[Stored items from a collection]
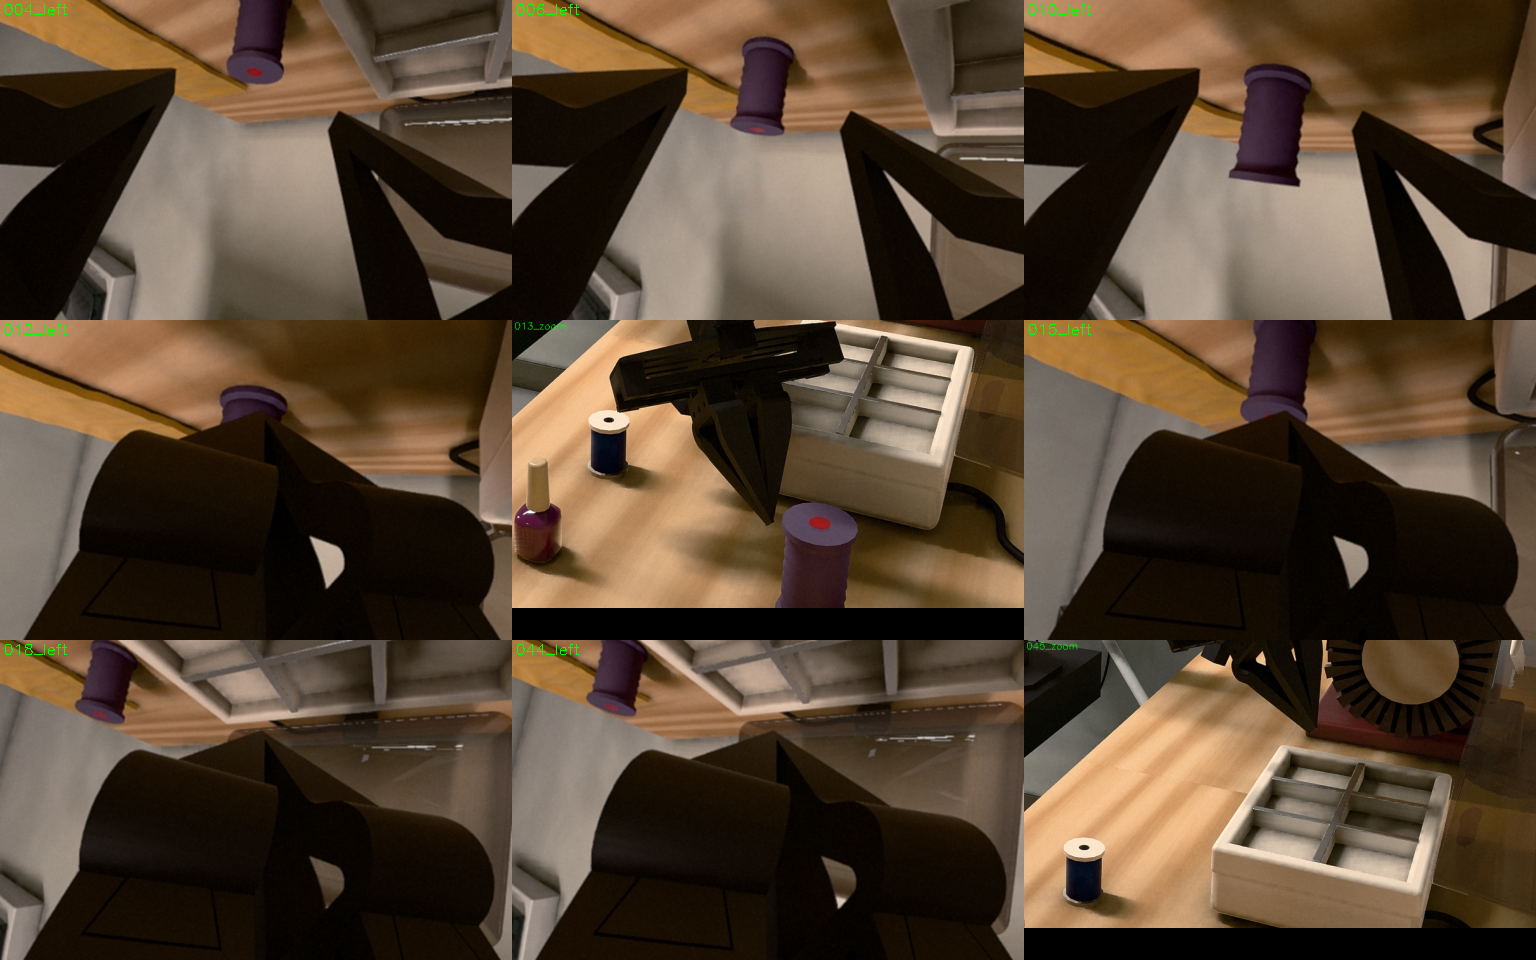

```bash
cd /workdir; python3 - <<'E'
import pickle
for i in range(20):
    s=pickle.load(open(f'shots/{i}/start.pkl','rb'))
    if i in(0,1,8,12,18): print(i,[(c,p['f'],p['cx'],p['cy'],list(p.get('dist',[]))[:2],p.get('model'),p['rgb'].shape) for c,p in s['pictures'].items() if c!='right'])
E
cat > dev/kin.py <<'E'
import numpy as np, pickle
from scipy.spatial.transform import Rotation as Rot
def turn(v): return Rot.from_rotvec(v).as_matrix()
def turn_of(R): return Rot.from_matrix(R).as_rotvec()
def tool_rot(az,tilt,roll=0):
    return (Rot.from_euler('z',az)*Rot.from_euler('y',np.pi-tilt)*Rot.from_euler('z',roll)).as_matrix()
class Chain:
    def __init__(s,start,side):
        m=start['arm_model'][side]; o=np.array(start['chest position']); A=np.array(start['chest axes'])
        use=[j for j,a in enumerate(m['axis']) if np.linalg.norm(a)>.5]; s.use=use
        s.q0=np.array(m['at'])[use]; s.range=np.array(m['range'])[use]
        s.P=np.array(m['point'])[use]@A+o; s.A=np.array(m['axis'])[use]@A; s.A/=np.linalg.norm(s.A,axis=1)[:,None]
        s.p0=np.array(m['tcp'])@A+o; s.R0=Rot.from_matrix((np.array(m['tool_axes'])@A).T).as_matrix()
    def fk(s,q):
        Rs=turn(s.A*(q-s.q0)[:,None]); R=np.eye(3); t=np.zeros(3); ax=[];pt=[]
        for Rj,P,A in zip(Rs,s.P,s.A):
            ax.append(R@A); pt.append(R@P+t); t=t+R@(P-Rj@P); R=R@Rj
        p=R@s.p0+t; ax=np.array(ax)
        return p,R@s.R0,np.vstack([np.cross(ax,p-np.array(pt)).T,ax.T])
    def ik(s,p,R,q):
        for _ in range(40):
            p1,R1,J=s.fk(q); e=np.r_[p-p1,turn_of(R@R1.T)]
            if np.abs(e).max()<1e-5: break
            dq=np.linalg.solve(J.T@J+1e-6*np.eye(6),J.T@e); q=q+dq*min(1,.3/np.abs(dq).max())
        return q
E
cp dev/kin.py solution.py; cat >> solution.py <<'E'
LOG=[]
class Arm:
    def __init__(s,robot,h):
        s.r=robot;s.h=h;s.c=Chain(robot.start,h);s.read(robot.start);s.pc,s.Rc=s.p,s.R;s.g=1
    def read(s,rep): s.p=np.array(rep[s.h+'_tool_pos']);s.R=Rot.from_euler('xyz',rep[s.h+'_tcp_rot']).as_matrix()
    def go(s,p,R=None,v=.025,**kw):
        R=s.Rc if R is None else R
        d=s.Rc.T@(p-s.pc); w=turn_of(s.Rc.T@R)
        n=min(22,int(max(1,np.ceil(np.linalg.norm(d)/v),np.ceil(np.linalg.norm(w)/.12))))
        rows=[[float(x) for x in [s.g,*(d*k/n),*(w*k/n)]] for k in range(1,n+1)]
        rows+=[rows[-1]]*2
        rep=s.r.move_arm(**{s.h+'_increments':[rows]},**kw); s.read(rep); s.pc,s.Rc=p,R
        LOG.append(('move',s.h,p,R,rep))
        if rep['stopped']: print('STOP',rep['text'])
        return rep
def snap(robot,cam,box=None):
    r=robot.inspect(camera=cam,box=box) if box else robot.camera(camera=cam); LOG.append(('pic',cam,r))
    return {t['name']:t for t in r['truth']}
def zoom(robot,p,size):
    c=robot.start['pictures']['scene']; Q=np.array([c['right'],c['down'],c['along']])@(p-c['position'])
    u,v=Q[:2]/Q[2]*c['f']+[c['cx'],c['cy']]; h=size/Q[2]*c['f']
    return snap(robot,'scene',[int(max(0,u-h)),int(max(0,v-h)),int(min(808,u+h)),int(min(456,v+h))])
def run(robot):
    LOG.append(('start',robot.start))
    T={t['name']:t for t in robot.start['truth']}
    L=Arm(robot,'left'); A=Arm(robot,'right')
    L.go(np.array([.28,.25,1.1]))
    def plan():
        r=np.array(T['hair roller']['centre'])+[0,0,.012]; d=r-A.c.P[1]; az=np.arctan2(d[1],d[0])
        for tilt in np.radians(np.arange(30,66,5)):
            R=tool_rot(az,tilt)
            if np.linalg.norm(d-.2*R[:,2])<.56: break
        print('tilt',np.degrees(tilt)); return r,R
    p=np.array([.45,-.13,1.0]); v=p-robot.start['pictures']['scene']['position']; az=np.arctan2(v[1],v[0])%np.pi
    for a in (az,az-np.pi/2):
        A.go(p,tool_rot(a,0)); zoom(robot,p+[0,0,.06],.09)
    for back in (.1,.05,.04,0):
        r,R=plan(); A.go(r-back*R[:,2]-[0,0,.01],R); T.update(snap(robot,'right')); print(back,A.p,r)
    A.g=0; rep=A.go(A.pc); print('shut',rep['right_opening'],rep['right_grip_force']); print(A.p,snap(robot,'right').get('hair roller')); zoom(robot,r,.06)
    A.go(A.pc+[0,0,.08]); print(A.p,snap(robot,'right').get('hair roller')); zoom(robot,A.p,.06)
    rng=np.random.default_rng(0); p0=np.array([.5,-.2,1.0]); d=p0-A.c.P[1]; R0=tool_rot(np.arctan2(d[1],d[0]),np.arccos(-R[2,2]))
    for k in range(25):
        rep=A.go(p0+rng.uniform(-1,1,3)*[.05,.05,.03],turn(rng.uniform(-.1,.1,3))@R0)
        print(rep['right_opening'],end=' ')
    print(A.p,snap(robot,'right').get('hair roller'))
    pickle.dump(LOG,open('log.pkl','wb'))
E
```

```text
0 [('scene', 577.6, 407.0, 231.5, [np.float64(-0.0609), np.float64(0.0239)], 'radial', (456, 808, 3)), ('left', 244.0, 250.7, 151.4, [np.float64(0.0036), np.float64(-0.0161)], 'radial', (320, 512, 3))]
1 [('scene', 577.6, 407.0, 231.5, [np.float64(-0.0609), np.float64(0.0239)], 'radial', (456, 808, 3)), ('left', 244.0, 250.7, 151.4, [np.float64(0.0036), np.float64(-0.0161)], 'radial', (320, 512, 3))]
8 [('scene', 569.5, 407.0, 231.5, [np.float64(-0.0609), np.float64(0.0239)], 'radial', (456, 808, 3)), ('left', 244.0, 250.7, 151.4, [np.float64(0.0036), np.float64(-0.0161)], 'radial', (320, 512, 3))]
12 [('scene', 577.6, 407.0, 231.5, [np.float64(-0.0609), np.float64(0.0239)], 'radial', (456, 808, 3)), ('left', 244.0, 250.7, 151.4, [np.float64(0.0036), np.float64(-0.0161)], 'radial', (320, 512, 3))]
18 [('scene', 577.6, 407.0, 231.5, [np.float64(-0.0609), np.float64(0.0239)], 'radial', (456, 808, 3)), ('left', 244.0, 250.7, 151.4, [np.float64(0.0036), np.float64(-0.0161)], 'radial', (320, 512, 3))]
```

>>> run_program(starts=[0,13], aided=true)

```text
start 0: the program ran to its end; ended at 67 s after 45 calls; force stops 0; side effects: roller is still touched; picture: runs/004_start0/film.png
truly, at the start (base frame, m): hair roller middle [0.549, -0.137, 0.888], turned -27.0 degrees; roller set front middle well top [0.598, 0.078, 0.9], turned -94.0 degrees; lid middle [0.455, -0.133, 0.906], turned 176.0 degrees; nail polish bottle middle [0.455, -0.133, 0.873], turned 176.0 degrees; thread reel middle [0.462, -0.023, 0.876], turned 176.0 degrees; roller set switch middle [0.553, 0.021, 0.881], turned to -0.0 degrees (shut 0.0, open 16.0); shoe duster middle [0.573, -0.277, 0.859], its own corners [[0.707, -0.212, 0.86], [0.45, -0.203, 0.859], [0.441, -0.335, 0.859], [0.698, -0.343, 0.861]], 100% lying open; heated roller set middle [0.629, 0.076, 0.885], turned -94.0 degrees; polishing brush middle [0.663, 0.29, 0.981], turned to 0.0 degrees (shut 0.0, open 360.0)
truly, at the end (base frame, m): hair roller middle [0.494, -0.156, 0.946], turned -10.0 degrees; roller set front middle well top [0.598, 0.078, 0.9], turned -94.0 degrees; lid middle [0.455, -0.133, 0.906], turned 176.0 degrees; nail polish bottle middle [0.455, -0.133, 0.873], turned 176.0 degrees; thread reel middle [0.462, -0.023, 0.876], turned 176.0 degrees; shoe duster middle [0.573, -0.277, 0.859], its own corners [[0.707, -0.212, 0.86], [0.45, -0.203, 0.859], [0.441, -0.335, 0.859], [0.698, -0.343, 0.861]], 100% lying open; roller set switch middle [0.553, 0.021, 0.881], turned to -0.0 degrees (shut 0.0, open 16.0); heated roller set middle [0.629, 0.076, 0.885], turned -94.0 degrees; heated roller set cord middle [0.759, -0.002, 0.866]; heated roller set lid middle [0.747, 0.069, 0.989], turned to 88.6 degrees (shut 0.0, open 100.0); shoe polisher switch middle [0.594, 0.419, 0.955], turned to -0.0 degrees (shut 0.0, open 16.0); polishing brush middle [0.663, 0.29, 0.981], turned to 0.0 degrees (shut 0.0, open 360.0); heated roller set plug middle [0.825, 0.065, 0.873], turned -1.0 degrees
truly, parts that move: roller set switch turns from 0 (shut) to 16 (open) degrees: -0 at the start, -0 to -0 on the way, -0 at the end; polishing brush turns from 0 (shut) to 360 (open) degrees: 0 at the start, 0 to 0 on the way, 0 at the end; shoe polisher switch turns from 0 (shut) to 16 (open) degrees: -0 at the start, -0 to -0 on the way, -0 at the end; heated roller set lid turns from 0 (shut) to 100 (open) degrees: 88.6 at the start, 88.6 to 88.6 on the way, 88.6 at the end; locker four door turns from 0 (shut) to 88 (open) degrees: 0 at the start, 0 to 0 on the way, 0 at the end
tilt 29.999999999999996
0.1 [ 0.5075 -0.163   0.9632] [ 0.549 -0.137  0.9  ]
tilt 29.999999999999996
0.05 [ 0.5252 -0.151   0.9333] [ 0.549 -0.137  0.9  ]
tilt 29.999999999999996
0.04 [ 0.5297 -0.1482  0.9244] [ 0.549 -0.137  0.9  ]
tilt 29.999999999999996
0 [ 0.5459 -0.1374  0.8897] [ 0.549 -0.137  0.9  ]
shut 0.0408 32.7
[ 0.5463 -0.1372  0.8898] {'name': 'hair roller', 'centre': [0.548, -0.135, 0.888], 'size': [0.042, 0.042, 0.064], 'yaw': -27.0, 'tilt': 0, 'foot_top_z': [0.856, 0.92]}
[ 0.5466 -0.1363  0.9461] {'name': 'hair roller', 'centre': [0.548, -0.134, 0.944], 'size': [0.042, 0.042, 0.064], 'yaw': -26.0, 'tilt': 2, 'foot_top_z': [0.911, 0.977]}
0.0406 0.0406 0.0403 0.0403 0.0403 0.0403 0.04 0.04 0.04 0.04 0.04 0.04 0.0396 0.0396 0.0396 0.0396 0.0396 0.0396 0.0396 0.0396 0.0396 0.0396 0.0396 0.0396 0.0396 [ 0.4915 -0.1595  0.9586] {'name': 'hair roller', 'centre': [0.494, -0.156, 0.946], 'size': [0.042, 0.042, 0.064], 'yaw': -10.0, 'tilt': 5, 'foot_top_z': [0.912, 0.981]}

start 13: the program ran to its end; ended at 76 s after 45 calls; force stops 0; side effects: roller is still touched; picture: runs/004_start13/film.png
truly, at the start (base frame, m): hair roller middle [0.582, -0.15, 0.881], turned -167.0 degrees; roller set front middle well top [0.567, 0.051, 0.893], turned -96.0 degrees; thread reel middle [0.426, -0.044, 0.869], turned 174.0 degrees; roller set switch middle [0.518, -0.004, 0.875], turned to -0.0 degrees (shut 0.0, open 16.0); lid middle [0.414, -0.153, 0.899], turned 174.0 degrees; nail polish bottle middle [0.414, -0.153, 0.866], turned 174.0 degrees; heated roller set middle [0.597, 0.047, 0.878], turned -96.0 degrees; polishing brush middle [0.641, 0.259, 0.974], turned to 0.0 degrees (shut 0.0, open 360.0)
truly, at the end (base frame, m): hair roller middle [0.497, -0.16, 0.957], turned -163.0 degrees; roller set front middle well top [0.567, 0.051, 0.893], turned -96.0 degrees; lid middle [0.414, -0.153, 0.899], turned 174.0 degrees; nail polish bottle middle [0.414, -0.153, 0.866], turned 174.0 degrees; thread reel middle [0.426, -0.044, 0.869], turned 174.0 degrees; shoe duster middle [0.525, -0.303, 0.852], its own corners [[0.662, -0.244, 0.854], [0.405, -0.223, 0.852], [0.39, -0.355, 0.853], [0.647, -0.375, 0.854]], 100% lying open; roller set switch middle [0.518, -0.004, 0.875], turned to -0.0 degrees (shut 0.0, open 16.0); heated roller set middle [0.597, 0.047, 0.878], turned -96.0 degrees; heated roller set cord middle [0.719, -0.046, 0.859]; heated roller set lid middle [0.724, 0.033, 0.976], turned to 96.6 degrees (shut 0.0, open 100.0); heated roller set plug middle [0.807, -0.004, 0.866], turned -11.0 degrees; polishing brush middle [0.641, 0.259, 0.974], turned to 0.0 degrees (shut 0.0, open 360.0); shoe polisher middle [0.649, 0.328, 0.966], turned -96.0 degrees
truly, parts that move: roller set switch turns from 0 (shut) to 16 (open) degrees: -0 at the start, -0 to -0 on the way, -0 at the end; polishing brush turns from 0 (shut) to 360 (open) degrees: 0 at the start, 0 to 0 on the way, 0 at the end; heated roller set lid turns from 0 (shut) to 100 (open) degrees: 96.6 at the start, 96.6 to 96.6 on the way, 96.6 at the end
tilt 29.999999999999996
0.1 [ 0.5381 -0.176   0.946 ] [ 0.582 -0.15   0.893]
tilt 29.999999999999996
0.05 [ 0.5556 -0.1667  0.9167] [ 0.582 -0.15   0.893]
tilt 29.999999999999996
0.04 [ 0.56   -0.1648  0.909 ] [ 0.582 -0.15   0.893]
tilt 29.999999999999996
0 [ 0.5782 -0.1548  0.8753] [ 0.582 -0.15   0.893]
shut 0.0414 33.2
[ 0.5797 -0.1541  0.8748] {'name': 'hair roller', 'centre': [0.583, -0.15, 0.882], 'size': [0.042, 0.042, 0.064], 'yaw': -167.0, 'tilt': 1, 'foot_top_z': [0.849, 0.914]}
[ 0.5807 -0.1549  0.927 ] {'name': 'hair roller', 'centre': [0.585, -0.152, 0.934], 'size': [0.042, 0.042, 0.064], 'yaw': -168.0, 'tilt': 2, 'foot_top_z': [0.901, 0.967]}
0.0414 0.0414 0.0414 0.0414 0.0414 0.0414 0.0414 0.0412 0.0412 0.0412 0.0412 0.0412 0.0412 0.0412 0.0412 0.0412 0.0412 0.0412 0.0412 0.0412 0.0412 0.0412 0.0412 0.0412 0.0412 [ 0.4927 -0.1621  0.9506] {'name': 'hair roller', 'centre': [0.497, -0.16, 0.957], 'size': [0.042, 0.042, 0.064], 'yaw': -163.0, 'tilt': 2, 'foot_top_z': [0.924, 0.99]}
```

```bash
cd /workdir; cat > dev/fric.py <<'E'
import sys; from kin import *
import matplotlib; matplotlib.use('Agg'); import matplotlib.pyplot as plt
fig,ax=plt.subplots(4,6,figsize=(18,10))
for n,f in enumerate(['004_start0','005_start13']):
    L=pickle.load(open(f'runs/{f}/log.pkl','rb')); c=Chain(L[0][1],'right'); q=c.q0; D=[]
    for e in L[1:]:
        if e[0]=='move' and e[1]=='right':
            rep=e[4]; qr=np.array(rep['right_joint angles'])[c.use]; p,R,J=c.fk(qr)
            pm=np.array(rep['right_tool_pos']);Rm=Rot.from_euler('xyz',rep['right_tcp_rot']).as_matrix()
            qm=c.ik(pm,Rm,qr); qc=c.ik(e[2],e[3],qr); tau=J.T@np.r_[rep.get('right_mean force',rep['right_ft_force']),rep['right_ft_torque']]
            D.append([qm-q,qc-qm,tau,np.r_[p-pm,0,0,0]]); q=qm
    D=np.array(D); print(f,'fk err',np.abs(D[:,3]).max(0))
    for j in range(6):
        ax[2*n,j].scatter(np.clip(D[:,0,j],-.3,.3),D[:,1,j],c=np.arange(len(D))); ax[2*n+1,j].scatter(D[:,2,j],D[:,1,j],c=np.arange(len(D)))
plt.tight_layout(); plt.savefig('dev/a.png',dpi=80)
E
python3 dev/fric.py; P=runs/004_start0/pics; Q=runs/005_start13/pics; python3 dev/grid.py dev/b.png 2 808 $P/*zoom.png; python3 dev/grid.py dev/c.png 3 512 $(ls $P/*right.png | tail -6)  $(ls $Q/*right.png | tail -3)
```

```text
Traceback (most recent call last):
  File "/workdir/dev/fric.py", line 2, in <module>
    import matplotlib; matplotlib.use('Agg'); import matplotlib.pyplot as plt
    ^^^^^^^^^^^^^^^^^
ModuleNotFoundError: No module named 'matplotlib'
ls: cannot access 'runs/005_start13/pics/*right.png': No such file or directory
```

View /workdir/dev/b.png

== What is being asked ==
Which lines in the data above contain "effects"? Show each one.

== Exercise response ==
start 0: the program ran to its end; ended at 67 s after 45 calls; force stops 0; side effects: roller is still touched; picture: runs/004_start0/film.png
start 13: the program ran to its end; ended at 76 s after 45 calls; force stops 0; side effects: roller is still touched; picture: runs/004_start13/film.png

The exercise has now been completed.